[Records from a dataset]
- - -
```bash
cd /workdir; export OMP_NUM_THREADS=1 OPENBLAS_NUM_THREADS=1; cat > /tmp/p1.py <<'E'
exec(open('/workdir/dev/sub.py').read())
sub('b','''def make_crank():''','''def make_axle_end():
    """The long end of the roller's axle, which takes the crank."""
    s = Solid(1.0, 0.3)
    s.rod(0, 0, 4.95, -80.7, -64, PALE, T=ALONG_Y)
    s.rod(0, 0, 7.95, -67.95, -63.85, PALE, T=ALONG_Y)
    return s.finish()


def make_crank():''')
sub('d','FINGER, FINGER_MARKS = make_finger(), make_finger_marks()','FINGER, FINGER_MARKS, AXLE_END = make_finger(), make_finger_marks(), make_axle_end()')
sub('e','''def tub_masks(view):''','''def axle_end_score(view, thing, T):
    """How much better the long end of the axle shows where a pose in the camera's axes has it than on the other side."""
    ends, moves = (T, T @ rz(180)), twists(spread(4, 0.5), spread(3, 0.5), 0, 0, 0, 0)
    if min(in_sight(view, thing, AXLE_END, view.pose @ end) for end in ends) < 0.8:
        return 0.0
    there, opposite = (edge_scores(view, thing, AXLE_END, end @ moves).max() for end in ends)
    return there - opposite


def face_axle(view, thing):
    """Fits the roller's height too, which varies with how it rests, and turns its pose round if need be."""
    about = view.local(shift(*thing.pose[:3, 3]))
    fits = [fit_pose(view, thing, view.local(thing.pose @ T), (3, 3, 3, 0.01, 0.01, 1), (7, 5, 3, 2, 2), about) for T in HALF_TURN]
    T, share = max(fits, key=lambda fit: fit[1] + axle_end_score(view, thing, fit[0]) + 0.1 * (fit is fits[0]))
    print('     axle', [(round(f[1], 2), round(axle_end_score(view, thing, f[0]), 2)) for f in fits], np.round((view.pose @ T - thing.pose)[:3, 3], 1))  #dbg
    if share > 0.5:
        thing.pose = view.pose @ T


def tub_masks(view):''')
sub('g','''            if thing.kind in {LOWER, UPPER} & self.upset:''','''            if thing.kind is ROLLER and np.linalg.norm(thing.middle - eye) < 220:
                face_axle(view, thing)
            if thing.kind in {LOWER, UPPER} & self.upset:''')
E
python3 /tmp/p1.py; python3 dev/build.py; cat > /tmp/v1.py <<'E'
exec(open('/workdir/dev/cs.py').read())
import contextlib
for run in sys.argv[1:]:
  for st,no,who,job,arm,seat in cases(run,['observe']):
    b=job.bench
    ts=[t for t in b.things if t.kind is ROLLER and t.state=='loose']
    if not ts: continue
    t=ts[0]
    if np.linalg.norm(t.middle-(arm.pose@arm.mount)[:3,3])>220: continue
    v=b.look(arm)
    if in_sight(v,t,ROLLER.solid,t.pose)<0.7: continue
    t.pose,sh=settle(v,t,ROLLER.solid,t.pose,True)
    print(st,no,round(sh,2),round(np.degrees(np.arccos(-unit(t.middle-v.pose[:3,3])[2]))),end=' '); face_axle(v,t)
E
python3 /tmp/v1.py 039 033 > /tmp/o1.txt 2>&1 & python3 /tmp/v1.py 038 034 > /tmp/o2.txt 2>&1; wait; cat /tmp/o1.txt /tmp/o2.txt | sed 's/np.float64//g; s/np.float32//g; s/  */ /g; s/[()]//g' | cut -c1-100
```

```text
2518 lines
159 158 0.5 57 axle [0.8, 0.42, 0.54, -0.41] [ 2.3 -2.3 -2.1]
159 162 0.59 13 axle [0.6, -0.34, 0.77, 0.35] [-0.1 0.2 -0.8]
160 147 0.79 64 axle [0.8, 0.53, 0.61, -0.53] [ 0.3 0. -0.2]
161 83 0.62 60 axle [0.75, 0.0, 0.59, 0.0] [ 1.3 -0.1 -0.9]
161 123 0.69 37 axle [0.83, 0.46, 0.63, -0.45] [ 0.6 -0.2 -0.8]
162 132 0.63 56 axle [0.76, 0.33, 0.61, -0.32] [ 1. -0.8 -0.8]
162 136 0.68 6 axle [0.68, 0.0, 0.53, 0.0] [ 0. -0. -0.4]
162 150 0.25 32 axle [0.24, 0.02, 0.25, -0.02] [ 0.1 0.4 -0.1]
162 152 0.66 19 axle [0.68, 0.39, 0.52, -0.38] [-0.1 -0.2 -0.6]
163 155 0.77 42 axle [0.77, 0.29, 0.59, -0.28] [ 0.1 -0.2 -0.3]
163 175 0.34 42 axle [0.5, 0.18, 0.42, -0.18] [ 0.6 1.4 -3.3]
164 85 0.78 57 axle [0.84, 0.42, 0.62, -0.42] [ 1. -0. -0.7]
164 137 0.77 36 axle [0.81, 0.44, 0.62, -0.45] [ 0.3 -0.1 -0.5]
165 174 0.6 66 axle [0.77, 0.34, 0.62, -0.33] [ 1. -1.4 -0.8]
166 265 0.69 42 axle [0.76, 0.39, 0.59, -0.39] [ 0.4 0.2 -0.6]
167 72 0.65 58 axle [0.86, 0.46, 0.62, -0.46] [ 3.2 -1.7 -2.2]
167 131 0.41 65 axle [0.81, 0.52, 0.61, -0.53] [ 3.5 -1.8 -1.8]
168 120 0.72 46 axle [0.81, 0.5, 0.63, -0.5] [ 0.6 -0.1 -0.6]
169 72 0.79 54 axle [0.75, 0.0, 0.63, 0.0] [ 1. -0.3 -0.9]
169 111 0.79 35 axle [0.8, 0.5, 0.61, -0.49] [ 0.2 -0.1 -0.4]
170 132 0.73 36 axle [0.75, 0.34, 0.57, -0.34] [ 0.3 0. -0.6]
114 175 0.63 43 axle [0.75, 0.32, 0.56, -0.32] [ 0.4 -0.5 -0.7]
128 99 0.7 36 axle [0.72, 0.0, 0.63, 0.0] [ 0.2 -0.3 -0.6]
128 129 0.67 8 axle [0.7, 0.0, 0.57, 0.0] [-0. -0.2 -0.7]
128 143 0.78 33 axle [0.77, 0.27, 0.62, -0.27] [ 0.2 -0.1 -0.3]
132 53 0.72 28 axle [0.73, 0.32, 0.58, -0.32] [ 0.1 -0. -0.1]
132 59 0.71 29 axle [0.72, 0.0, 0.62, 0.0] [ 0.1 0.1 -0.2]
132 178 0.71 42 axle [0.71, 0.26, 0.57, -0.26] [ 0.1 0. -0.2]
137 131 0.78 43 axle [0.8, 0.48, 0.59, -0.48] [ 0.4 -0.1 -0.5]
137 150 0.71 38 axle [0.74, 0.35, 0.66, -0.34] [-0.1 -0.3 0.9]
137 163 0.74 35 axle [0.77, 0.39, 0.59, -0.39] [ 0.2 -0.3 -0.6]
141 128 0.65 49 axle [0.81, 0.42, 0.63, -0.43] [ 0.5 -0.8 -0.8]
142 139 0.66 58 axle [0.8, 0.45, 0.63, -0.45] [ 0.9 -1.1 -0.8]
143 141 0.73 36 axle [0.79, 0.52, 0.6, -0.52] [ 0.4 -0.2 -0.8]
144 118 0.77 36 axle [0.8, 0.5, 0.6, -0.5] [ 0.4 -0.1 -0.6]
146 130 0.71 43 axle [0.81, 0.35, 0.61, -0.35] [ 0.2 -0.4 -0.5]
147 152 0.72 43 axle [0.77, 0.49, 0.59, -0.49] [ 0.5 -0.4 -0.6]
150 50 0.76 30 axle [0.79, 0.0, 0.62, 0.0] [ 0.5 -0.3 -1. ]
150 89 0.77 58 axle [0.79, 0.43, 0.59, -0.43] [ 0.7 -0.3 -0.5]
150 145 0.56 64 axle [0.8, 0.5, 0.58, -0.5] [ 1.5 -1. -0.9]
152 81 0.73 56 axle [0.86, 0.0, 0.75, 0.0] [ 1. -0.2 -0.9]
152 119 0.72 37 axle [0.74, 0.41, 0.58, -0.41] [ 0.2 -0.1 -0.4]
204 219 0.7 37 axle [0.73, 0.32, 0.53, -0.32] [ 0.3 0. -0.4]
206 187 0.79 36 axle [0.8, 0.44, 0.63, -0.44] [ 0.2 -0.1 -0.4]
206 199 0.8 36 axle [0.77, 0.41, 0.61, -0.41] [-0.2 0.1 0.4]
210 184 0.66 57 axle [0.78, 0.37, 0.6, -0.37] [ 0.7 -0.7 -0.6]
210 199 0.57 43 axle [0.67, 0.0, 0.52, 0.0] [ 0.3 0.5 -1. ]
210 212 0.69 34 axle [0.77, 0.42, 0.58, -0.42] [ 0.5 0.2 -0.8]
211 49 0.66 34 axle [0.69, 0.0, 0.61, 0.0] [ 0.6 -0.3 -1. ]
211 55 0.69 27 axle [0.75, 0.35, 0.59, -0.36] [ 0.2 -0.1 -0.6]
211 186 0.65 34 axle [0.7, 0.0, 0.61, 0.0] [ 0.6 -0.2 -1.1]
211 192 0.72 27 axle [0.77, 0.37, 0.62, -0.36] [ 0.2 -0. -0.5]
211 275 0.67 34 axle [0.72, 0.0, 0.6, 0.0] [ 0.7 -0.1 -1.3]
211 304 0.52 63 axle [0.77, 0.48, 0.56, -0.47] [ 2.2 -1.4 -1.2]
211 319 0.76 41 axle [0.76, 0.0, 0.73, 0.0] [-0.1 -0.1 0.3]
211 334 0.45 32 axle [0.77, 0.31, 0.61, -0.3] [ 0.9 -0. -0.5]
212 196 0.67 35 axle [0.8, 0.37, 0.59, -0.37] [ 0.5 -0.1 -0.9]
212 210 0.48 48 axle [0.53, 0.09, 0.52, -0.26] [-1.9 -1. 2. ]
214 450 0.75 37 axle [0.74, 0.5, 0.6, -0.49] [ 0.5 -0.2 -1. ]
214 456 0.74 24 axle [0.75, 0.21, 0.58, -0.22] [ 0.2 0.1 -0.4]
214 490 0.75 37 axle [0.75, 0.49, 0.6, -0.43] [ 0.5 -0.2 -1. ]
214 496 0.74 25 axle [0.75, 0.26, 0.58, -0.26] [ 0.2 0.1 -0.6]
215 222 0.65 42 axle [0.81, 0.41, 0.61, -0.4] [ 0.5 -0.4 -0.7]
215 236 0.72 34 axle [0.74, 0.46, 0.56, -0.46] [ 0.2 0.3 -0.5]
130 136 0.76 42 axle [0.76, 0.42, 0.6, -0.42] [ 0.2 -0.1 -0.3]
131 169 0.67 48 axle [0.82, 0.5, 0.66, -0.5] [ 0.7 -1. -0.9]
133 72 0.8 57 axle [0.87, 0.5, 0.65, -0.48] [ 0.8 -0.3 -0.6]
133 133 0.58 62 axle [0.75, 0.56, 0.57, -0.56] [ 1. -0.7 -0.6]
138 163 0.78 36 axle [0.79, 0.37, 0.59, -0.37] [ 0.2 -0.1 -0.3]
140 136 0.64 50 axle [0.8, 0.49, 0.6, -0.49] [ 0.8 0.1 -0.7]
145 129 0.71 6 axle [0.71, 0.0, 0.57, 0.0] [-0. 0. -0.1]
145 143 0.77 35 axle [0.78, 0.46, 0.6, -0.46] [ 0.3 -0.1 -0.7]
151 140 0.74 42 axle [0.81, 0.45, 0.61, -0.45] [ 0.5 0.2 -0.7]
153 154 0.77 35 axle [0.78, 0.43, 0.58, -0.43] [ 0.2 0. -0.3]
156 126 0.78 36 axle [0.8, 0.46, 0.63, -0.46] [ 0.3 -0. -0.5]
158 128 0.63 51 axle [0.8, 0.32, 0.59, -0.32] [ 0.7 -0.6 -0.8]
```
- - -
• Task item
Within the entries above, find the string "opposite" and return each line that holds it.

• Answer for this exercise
    there, opposite = (edge_scores(view, thing, AXLE_END, end @ moves).max() for end in ends)
    return there - opposite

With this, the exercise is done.